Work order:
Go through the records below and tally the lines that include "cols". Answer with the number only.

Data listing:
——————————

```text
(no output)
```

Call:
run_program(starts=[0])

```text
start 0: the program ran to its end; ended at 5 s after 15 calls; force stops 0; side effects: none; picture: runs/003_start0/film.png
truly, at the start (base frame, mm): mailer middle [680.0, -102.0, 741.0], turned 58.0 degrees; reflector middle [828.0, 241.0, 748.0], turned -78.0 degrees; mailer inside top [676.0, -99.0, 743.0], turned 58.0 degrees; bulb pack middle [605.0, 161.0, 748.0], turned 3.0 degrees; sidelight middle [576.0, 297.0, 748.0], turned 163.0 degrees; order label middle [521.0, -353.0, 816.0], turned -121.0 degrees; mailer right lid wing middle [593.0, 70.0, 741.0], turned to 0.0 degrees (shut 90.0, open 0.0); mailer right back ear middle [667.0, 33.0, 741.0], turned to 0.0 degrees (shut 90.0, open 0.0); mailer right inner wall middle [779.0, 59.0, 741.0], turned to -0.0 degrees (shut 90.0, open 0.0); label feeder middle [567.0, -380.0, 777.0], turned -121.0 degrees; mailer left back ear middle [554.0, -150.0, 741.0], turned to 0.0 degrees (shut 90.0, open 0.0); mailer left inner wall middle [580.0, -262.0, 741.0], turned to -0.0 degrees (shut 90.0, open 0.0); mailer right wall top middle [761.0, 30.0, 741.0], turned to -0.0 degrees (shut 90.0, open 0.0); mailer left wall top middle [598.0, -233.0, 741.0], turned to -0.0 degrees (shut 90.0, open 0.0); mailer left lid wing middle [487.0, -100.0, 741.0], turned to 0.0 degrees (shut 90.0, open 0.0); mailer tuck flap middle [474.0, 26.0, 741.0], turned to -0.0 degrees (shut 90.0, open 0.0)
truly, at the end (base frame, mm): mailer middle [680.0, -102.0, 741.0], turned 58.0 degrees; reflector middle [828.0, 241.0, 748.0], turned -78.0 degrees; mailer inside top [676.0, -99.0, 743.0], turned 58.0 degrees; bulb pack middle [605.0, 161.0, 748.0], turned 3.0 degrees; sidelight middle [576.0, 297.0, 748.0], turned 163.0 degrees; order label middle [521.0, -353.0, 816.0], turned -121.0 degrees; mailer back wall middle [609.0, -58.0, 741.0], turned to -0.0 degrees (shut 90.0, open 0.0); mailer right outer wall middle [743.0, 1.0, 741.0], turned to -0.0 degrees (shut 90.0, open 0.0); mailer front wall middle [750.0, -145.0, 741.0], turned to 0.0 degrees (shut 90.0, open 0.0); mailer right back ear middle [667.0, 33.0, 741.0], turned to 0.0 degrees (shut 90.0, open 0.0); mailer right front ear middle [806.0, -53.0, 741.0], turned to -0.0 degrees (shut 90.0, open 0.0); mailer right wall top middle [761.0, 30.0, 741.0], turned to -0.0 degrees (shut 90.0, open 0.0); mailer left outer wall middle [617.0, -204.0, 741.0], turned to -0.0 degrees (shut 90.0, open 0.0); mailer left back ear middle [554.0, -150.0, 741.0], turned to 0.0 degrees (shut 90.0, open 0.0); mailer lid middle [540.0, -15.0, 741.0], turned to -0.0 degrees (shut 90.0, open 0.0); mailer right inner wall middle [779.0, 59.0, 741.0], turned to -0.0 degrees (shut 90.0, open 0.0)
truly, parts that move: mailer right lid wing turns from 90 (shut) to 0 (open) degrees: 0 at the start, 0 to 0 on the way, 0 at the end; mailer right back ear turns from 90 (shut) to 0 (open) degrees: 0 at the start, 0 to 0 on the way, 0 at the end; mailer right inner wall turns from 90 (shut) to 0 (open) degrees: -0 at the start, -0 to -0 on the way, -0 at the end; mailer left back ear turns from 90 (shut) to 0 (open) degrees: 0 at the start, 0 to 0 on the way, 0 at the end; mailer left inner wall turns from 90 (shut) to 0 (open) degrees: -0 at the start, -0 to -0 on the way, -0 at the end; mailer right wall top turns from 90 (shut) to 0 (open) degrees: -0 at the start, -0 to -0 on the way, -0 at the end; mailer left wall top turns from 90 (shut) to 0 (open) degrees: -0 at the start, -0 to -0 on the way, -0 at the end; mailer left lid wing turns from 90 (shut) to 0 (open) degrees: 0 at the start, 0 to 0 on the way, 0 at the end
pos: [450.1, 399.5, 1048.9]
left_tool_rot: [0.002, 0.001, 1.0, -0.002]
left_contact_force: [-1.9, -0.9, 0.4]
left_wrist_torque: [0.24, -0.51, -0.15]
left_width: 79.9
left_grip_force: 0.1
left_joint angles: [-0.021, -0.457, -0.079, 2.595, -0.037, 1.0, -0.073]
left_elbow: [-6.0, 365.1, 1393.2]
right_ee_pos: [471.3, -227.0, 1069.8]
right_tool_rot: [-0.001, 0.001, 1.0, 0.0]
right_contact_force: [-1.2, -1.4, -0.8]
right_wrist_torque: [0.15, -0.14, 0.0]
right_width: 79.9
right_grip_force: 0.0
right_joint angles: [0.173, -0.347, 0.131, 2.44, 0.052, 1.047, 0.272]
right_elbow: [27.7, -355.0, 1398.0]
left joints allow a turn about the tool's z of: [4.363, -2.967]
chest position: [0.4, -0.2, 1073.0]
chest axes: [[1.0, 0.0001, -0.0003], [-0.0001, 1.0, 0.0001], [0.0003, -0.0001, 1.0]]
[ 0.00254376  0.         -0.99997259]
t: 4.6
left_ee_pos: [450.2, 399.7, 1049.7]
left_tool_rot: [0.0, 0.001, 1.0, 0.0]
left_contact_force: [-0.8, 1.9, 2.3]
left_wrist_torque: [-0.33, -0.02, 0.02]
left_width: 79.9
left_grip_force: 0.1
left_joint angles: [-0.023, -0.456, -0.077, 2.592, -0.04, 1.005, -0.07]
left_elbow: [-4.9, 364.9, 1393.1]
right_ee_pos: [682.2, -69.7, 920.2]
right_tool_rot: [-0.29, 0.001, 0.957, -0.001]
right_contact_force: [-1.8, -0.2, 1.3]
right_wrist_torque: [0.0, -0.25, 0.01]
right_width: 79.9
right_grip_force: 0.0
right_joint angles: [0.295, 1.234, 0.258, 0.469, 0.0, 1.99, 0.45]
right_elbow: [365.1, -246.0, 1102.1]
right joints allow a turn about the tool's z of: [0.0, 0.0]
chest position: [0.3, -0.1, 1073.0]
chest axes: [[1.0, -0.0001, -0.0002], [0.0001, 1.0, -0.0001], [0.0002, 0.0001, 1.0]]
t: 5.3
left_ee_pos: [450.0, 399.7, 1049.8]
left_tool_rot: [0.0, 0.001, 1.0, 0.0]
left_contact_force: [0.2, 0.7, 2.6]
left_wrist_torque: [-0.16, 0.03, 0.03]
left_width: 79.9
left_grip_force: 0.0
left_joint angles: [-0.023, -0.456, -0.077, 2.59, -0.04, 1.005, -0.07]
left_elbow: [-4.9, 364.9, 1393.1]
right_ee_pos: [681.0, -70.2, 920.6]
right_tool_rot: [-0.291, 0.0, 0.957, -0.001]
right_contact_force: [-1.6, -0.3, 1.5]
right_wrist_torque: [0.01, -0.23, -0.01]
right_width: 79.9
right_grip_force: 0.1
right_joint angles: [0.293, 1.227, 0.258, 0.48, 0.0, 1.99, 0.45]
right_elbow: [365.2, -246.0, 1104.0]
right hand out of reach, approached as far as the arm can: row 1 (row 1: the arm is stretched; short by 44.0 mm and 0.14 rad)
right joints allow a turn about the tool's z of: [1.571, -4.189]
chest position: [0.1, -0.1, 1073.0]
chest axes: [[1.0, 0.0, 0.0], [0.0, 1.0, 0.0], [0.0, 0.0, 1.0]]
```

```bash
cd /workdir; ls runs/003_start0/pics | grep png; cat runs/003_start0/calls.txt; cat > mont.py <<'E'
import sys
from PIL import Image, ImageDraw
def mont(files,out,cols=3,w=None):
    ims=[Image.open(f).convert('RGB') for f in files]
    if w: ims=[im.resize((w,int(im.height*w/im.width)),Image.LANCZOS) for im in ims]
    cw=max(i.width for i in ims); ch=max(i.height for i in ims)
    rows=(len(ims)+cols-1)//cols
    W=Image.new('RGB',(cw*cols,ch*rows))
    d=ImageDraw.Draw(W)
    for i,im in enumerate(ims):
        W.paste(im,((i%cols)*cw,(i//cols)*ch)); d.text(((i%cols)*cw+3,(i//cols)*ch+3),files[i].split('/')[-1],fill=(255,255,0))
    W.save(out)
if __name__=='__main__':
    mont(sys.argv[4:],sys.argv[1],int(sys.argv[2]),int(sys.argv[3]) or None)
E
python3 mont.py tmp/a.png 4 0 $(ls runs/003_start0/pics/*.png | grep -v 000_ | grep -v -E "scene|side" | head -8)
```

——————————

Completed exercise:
4